Nile crocodiles capable of eating human beings are now known to be living in the Everglades, located near Miami, Florida. Three of the animals have been living in the area, researchers from the University of Florida confirmed.

Biologists are uncertain how the top predator made their way to Florida from their natural habitat in sub-Saharan Africa. One of the animals was found calmly relaxing on the porch of a house in Miami, a city of over 400,000 people.

Nile crocodiles, which grow up to 16 feet in length and weigh as much as 1,600 pounds, kill roughly 200 people each year in Africa. This is far greater than the average of six people killed by sharks around the globe. These creatures normally feast on a wide variety of animals, including zebras and hippos.

The three crocodile specimens recovered in the Everglades were captured in 2009, 2011 and 2014. Researchers confirmed the animals were Nile crocodiles through the use of DNA analysis. Investigators also examined their diet and determined the animals could live — and prosper — in the Everglades. This finding suggests several more of the crocodiles may still be living in the area.

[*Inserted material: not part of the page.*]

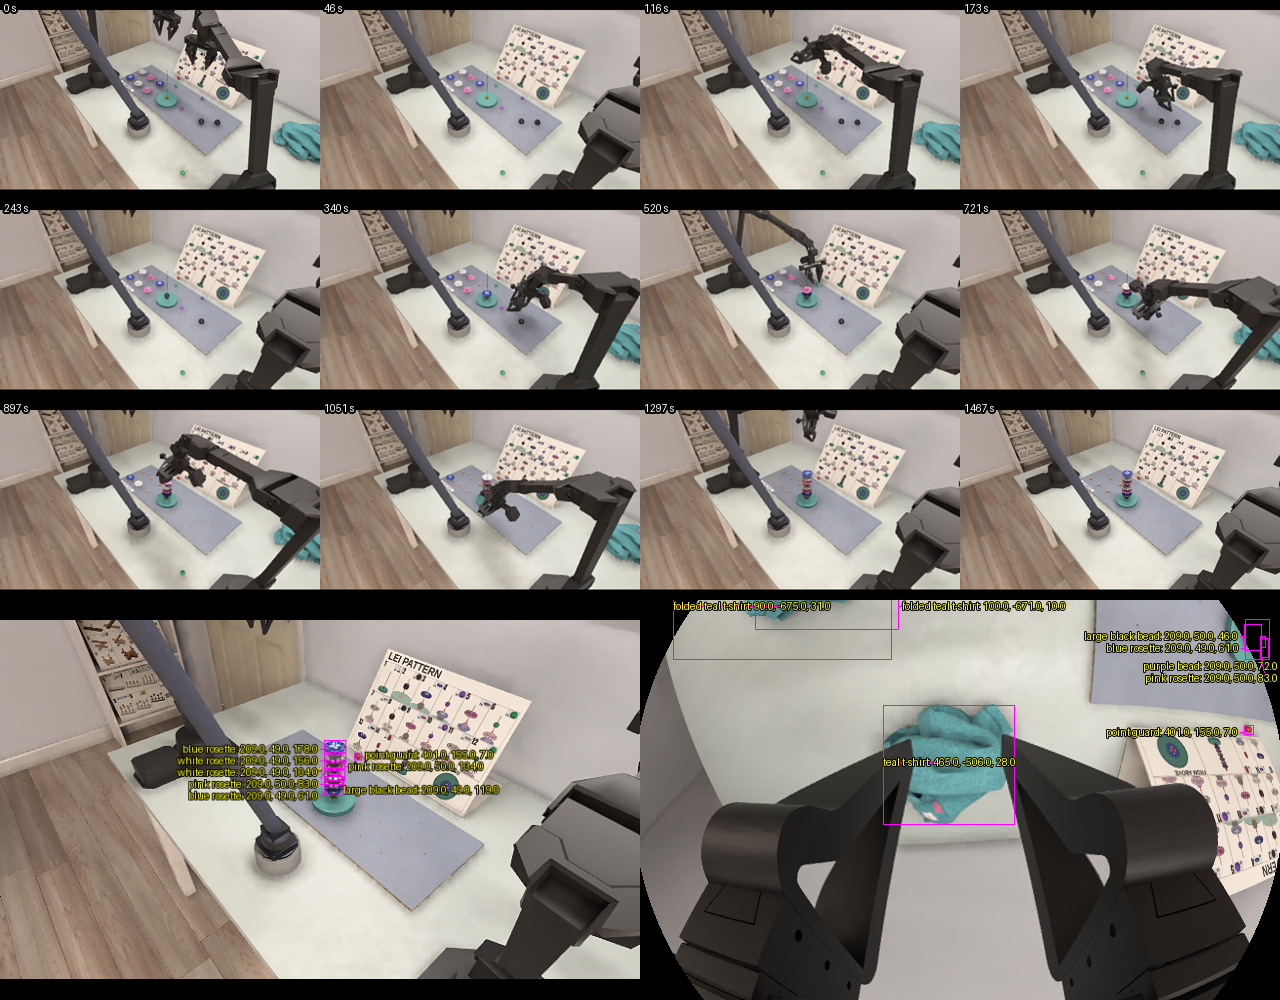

"The odds that the few of us who study Florida reptiles have found all of the Nile crocs out there is probably unlikely. We know that they can survive in the Florida wilderness for numerous years, we know that they grow quickly here and we know their behavior in their native range, and there is no reason to suggest that would change here in Florida," said Kenneth Krysko of the Florida Museum of Natural History.

This invasive species, with its voracious appetite, may now become the top predator in the region, supplanting the Burmese python. In addition to a wide variety of game animals, the creatures also feast on other varieties of crocodiles and alligators.

Nile crocodiles are starting to enter Florida in larger numbers, as the reptiles are imported for animal shows and to feed a burgeoning pet trade. Researchers believe a private owner is the most likely source of the invasive species in the wild.

Typical American crocodiles have never been responsible for a human death. However, biologists are concerned these animals may be in danger through cross-breeding with the more aggressive African cousins.

Discovery of the invasive species of crocodile in the Everglades was published in the Journal of Herpetological Conservation and Biology.